O riso virtual

Por Osorio de Vasconcellos | 08/01/2014 | Crônicas

Resumo: No espaço de um correio eletrônico encaminha-se uma compreensão do riso estruturado na dimensão virtual das redes sociais.     

O riso virtual 

De: Luca Matéria

Para: Milton (um amigo) 

Em tua mensagem, com a argúcia que te é peculiar, dizes notar algo diferente no riso das pessoas. Não no trato direto com elas, mas no âmbito das redes sociais. Se bem entendi o teu reparo, descobres sob o gesto de quem ri na dimensão virtual uma nota destoante do padrão regulador dos teus modos de entender.

Chegas a cogitar de fraude social. Lanças sobre o riso virtual a suspeita de pertencer ao plano comum dos acontecimentos históricos.

De mim, se me permites, não seria tão taxativo, pelo menos antes de examinar  alguns aspectos teóricos da situação.

Até onde possa imaginar, a impressão de fraude que suscitas decorre de uma compreensão estritamente lógica do riso.

Para ti, todo riso há de ter uma causa perceptível e catalogável, uma razão de ser familiar à inteligência do observador.  Como não identificas nenhuma coerência no que vês, cogitas de riso fraudulento, hipocrisia social.

Não ignoro que há risos assim, estruturados em nítidas relações de causa e efeito. O riso da comicidade, por exemplo, decorre sempre da percepção de um mau jeito, uma queda, um tropeço, uma distração, etc.. O riso irônico nasce invariavelmente de uma operação intelectual sofisticada. O riso solidário costuma brotar da simpatia universal. Mas se prestares atenção, verás que a lógica  não constitui elemento indispensável ao riso. Rir, o mais das vezes, culmina um movimento intuitivo intimamente ligado aos domínios da arte. Se me perguntares que arte é essa que se materializa no riso, eu te responderei que essa arte é a arte de estar no mundo. E logo te dou dois exemplos. O riso lúdico das crianças, e o riso caótico dos loucos e dos devassos. Vá lá que seja, dou-te mais um exemplo, o riso enigmático, aquele mesmo que Da Vinci imortalizou no rosto de  Mona Lisa.  
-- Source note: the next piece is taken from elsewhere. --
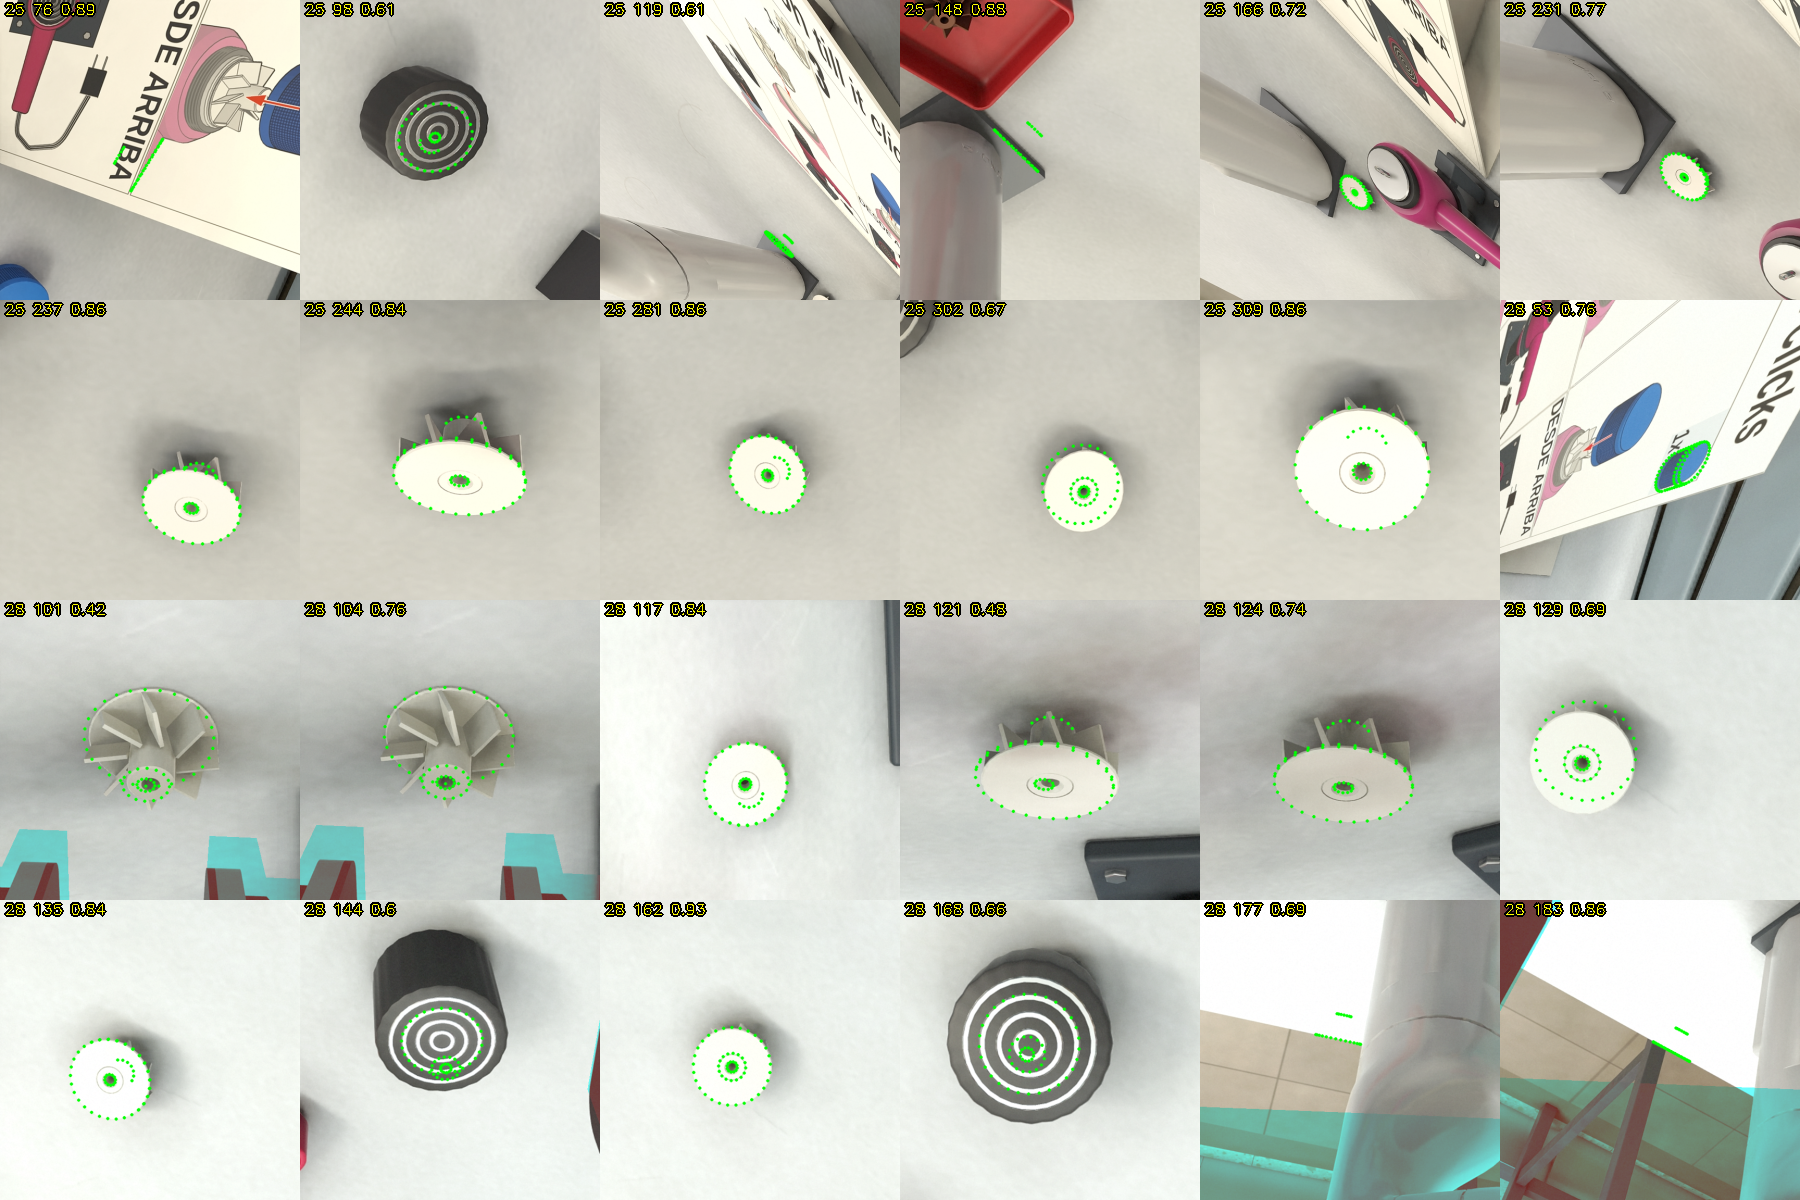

Pois calha de ser nessa mesma categoria da intuição artística que eu pretendo alojar o riso estruturado na dimensão virtual, colocando-o no mesmo patamar das obras de arte. Com uma diferença. Enquanto a obra de arte tem forma e conteúdo, isto é, matéria e espirito, o riso virtual, por ser virtual, vagueia indefinidamente entre um fundamento e outro.

De todos os modos pesa a seu favor o mérito de aliviar o fardo da existência.

Com efeito, o riso virtual tanto dispensa a mediação enfadonha da lógica, quanto ignora livre de remorso  o massacre ambiental.  

Para encerrar este correio, copio Machado de Assis: Se a minha explicação te agradou, pago-me do esforço, caso contrário, pago-te com um piparote e adeus.